For digital signals, the high and low transitions can be combined in multiple sequences. Taking 3 bits as an example, there may be a combination of 000-111 and 8 in total. In the time domain, enough sequences are aligned according to a certain reference point, and then the waveform are superimposed to form an eye diagram. As in Figure 1. For the test instrument, the clock signal of the signal is first recovered from the signal to be tested, and then the eye diagram is superimposed according to the clock reference, and finally displayed.
Figure 1: Formation of the Eye Diagram

2. Information contained in the Eye Diagram

For a real eye diagram, as show in Figure 2, we can first see the average erise time (Rise Time), fall time (Fall Time), Overshoot, Undershoot, and other basic level shift parameters such as Threshold/ Crossing Percent of the digital waveform.

Figure 2: Level shift parameter
 
It is impossible for the signal to maintain the same voltage value every high and low level, and it is not guaranteed that the rising and falling edges of each high and low level are at the same time. As shown in Figure 3, due to superposition of multiple signals, the signal line of the eye diagram becomes thicker, and a blur (Blur) phenomenon occurs. Therefore, the eye diagram also reflects the noise and jitter of the signal: on the vertical axis voltage axis, it is reflected as Voltage Noise; on the horizontal axis time axis, it is reflected in the time domain(Jitter).
 

Figure 3: Voltage Noise and Jitter
 

The blank area on the eye diagram becomes smaller due to noise and jitter. As shown in Figure 4, on the basis of removing jitter and noise, the distance of the blank area on the eye digram on the horizontal axis is called Eye Width. When the data superimposed on the eye diagram is sufficient, the eye width is well reflected. The stability time of the signal on the transmission line; similarly, the distance on the vertical axis of the blank area on the eye diagram is called Eye Height.

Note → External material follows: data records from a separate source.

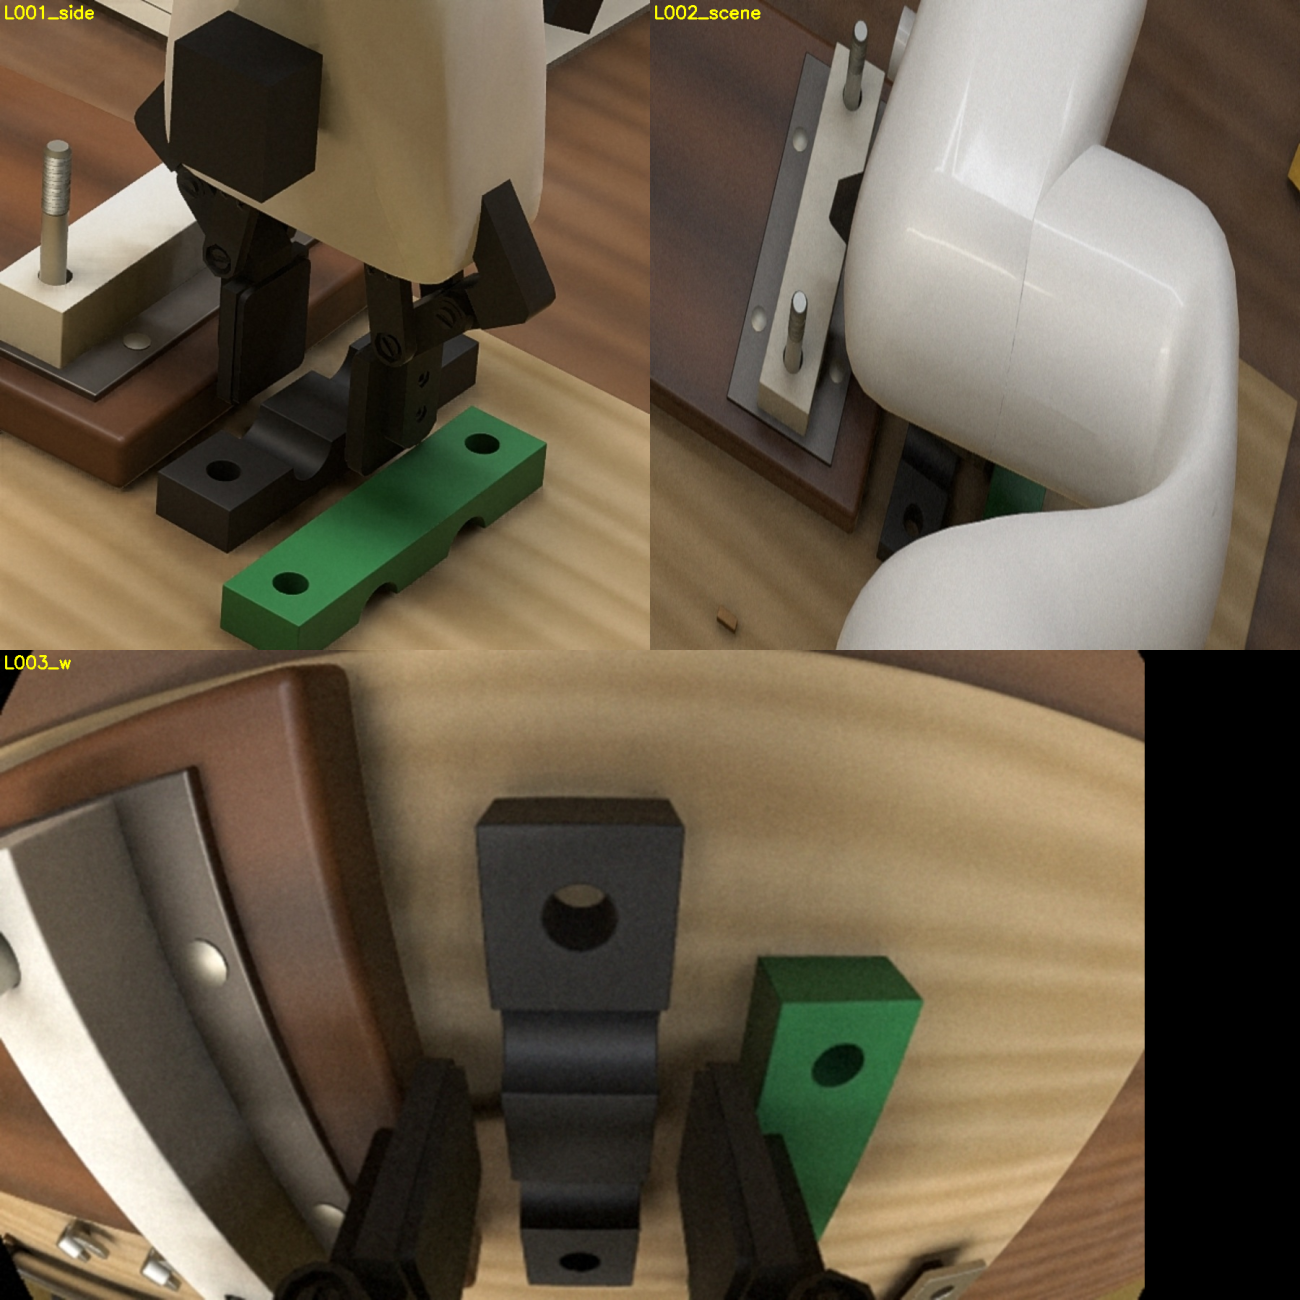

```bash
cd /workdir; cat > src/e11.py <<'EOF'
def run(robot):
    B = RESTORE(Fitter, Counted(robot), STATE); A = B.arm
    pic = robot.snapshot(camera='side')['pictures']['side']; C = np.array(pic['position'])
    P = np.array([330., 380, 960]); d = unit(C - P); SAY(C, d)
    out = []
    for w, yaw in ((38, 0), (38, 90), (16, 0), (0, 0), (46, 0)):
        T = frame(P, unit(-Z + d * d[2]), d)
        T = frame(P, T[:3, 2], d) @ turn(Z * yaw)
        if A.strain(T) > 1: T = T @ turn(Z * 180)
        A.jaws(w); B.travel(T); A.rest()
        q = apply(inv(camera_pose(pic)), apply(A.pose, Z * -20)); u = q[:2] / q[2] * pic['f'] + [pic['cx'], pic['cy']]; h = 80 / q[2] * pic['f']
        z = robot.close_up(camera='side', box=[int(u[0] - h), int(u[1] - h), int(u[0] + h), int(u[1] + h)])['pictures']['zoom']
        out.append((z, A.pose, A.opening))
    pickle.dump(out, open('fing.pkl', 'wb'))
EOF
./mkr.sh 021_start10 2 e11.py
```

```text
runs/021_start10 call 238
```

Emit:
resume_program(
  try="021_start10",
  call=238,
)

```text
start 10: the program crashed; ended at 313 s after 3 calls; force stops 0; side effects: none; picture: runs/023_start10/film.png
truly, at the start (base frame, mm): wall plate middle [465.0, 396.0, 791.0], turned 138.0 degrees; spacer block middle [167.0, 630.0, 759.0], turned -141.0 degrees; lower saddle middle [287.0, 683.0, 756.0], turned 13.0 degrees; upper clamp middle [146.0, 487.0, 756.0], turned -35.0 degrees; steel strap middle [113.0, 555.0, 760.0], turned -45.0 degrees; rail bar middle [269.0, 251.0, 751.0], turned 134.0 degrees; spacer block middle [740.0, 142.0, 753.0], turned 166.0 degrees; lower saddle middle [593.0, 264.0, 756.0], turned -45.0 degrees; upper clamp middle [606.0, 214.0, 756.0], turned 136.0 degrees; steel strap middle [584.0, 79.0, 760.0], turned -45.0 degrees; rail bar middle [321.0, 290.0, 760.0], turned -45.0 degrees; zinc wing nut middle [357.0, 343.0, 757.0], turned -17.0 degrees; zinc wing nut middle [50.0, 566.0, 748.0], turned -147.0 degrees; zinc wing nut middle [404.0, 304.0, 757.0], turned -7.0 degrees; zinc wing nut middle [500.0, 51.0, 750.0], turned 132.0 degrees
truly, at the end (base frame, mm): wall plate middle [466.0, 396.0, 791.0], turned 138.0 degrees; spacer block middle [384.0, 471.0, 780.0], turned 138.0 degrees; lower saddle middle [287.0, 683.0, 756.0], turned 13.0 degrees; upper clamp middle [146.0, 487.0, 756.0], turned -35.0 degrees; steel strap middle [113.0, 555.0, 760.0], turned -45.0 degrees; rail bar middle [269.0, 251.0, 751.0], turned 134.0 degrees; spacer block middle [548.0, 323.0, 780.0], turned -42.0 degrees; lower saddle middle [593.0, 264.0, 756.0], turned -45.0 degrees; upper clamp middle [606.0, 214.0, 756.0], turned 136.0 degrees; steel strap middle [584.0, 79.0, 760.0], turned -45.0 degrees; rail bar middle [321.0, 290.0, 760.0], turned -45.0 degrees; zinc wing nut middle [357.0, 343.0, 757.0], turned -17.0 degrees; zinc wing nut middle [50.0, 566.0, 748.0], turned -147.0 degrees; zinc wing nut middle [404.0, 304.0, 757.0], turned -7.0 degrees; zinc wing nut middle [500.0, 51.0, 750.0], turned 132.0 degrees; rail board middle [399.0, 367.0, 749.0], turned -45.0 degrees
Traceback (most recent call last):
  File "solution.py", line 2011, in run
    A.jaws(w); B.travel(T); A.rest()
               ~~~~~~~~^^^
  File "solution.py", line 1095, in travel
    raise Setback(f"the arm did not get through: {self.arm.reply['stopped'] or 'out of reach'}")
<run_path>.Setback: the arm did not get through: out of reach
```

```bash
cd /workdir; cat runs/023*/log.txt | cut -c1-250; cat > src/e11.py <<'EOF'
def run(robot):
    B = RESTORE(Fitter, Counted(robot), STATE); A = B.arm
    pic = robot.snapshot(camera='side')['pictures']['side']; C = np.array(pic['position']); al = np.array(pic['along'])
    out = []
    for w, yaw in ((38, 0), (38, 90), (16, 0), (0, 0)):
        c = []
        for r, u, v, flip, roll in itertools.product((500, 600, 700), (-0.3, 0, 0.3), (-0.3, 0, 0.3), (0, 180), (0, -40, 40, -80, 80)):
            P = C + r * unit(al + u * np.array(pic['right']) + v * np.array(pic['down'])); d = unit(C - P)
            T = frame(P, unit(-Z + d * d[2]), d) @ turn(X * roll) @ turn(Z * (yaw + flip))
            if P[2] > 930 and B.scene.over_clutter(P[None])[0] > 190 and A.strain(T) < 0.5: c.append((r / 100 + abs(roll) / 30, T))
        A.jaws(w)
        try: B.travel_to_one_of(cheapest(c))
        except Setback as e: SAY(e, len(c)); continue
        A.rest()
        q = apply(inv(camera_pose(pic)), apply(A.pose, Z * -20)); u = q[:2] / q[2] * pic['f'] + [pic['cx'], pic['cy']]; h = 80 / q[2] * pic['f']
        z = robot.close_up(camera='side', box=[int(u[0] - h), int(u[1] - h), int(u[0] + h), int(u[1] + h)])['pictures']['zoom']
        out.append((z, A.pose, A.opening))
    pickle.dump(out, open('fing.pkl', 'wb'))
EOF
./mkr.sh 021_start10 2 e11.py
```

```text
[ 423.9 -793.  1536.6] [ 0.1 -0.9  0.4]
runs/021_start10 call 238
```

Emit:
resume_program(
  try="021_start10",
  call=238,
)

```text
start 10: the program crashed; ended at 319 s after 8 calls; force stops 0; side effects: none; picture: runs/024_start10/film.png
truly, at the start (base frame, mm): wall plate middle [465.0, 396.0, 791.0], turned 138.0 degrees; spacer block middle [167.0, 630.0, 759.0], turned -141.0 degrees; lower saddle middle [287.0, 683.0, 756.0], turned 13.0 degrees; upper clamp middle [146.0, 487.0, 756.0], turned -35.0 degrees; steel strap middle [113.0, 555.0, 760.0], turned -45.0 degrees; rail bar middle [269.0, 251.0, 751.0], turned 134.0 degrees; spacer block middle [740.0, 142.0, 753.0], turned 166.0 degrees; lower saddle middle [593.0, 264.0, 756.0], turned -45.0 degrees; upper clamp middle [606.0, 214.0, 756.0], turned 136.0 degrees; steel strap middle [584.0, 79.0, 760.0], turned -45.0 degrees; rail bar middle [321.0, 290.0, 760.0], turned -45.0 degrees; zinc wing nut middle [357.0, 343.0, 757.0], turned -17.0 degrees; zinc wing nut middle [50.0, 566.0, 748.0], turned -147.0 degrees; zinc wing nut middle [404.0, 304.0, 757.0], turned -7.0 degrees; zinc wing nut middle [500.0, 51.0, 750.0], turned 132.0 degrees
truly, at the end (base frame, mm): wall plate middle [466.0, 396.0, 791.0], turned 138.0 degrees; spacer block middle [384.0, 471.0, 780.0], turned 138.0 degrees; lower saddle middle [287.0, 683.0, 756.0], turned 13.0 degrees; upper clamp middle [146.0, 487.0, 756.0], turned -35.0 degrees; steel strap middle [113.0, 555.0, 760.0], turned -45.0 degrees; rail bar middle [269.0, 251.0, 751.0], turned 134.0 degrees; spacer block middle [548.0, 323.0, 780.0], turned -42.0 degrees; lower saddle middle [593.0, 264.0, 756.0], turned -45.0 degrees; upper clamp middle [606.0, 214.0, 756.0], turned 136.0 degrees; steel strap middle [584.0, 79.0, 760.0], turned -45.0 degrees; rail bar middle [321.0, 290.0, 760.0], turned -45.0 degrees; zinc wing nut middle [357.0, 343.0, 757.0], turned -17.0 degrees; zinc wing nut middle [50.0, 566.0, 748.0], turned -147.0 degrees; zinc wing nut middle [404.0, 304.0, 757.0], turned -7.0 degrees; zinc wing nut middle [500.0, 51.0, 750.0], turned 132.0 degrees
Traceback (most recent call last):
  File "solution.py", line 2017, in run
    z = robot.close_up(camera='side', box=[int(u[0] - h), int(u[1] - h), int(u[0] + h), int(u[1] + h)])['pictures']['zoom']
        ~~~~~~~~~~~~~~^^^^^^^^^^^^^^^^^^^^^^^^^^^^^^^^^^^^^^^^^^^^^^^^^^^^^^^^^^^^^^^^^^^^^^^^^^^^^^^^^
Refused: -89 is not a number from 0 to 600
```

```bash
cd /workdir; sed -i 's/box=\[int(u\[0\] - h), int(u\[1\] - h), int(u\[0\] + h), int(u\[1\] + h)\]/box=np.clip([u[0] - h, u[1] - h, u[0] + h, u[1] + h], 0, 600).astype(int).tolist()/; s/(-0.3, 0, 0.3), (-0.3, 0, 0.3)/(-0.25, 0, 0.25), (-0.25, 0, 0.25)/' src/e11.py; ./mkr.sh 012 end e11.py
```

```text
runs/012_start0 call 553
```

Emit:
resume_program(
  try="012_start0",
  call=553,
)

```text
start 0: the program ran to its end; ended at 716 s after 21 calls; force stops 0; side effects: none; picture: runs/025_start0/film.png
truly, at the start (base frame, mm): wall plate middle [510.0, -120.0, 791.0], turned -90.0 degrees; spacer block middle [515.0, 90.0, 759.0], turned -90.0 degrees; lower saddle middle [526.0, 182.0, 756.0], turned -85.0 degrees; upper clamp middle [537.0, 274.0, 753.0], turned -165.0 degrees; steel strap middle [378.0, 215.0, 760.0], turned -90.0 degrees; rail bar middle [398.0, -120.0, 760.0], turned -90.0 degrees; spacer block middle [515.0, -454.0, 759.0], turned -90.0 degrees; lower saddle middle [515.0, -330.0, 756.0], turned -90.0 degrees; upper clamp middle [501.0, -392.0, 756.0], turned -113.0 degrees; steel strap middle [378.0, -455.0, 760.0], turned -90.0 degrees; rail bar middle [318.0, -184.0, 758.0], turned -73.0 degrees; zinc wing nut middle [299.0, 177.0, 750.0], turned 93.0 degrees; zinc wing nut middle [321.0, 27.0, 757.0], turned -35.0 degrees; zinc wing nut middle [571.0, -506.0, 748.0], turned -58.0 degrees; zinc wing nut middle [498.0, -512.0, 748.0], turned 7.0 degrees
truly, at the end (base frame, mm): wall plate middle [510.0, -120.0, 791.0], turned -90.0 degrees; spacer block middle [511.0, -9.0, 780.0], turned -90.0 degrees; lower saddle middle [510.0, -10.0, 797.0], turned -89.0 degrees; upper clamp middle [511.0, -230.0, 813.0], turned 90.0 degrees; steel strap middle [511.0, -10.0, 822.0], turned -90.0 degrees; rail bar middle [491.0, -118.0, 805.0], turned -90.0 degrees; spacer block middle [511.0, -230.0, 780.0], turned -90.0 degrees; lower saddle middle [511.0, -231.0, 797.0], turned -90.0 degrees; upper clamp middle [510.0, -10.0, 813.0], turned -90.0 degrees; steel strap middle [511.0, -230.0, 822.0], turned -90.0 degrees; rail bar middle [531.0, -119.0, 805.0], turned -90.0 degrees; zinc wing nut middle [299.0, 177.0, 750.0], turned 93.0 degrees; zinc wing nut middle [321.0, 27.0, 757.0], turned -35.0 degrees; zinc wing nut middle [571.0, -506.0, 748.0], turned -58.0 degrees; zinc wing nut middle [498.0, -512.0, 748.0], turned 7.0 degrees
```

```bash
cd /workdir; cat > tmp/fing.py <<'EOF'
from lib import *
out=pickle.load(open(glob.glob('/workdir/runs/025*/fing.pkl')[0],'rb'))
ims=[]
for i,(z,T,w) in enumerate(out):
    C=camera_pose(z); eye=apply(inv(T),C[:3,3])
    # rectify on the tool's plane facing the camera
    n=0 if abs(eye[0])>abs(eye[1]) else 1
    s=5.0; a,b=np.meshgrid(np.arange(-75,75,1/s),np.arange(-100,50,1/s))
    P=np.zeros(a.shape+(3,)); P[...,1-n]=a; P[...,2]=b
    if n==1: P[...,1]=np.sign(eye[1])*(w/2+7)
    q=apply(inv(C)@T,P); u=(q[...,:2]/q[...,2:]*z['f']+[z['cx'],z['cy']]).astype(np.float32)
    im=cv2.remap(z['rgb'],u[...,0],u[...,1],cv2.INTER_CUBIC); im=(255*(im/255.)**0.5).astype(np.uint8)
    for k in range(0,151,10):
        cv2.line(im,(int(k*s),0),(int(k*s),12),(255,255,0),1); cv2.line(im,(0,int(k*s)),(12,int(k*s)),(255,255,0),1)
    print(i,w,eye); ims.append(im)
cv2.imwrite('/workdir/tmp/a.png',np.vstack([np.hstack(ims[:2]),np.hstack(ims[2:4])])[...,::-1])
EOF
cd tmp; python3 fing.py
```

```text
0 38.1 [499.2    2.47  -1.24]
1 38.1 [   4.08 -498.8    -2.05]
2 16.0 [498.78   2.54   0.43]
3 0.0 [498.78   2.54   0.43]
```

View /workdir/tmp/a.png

When the data superimposed on the eye diagram is sufficient, the eye height reflects the transmission line very well. The noise margin of the upper signal. At the same time, the highest eye height in the eye diagram is the best judgement moment.


Figure 4: Eye Height and Eye Width
 
 

Before and after sampling, the digital signal needs to have a certain setup time and hold time. The digital signal should be stable during this period to ensure correct sampling, as shown in the blue part of Figure 5.1. For the input level decision, the high level voltage value is required to be higher than the input high level VIH, and the low level voltage value is input with the low level VIL, as shown in the green portion of Figure 5.1. Therefore, we can know that the earliest sampling time and the latest sampling time are shown in Figures 5.1 and 5.2.

Figure 5.1: Sampling and judgement a


Figure 5.2: Sampling and judgement b
 

At the optimal sampling time, the bit error rate of the sample is the lowest, and the bit error rate increases as the sampling time moves to both sides of the time axis, as shown in Figure 6. Therefore, the engineering often also draws a curve of the bit error rate during the signal sampling period, called the Bathtub Curve.


Figure 6: Bathtub Curve


In the actual test, in order to improve the efficiency of the testing, the method often used is Mask Testing. That is, according to the requirements of signal transmission, an area (such as the diamond-shaped area in Figure 7) is specified on the eye diagram, and all the left and right signals are required  to appear outside the area. Once a signal appears in the diamond area, the test fails.


Figure 7: Mask Testing


3 Tools from NI

For transmission performance test analysis of digital signals, acquisition and analysis can be separated.

At the acquisition end, it is necessary to select an oscilloscope with the appropriate sampling rate, appropriate bandwidth and effective quantized bits according ​​​to the actual signal frequency, bandwidth, level characteristics, etc. NI provides a variety of oscilloscope cards for measurement, among them, PXIe-5186 oscilloscope can achieve 12.5 GS/s sampling, 5GHz bandwidth.

On the analysis side, you cna use the Signal Processing Toolkit (Function Palette - Signal Processing) in LabVIEW to perform simple processing on digital signals, including waveform measurement, analysis, and transformation. Testing for high speed digital signals;

LabVIEW also includes the Jitter Analysis Toolkit VIs, which offer VIs for clock recovery, eye diagram measurements, jitter measurements, level detection, jitter signal generation, and timing measurements.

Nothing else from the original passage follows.